Shamanism is closely akin to Fetishism, and at times it is difficult to tell whether the practices in vogue among certain peoples should be referred to the one or to the other. Both spring from Animism; both are systems of savage magic or science and have certain rites in common. Yet the differences consist in the belief that in Fetishism the magic power resides in the instrument or in particular substances and passes into or acts upon the object, whereas in Shamanism the will effort of the magician is the efficient factor in compelling souls or spirits or gods to do his will or in preventing them from doing their own. Hence in Fetishism the emphasis is laid on the thing, although fasting and incantations may be employed in making the fetish; in Shamanism the prime factor is the will or personality of the magician, although he may employ the like means. Therefore we cannot admit the statement of Peschel who refers to Shamanism everything connected with magic and ritual.

Criticism.—(a) The reasons which prove Animism to be false destroy the basis on which Shamanism rests. (b) Shamanism takes for granted the theory that fears is the origin of religion. De La Saussaye holds that the concept of God cannot arise exclusively from fear produced by certain biological phenomena.

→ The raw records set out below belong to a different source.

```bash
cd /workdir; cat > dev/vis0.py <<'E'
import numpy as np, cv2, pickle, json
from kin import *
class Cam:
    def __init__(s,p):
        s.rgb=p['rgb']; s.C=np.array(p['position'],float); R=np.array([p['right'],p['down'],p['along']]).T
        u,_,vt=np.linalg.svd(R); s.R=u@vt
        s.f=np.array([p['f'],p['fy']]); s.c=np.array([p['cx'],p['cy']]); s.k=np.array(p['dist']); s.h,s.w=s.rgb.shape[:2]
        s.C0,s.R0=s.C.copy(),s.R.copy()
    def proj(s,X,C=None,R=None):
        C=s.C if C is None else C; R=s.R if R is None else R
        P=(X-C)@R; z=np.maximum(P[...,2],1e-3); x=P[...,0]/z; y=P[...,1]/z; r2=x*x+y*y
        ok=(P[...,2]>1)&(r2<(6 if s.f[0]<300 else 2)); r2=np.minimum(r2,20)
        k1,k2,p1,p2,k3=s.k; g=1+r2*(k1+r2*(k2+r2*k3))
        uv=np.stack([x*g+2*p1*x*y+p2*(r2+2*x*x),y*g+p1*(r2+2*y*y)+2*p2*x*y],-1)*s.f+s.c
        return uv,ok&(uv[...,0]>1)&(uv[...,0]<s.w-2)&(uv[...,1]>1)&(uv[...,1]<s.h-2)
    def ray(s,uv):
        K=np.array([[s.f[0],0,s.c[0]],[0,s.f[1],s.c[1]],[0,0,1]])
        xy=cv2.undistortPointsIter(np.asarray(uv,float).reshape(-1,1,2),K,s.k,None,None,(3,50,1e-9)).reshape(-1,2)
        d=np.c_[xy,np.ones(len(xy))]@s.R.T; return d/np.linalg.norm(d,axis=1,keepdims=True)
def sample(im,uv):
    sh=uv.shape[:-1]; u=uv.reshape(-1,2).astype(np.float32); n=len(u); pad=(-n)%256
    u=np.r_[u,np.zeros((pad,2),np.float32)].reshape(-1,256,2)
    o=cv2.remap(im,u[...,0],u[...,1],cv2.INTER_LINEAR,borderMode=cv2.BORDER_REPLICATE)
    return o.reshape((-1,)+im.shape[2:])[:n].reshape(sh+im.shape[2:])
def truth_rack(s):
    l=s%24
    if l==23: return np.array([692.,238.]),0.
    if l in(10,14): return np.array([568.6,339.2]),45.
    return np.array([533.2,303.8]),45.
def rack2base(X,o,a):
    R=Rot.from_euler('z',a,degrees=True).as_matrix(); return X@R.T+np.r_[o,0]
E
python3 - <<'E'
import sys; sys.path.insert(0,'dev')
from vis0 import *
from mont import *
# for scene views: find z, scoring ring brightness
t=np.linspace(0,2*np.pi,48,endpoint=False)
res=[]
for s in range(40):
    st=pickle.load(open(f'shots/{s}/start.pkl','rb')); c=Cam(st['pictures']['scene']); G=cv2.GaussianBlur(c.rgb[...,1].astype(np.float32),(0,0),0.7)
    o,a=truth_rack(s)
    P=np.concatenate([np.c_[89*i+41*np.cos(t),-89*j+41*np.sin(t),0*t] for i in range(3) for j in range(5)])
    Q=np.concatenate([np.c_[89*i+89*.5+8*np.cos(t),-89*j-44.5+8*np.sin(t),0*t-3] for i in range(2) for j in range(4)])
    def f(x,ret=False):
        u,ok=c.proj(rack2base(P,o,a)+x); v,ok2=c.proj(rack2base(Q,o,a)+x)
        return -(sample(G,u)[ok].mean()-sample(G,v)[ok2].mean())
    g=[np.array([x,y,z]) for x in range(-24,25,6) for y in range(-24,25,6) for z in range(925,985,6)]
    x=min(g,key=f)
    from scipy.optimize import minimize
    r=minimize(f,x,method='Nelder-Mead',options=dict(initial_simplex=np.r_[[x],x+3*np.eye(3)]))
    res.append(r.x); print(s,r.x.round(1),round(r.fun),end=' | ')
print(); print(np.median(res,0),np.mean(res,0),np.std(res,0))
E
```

Robertson Smith teaches that from the earliest times, religion, distinct from magic and secrecy, addresses itself to kindred and friendly beings, and that it is not with a vague fear of unknown powers but with a loving reverence for known Gods that religion in the true sense of the word began (Religion of the Semites, 2nd ed., p. 54). Tiele says “worship even in its most primitive form always contains an element of veneration” and calls sorcery “a disease of religion” (Science of Religion, II, 136, 141). (c) Shamanism is not a religion. The religious priest beseeches the favor of the gods; the shaman is believed to be able to compel and command them to do his will. Hence de La Saussaye regards Shamanism not as a name for a principal form of religion but for important phenomena and tendencies of Animism.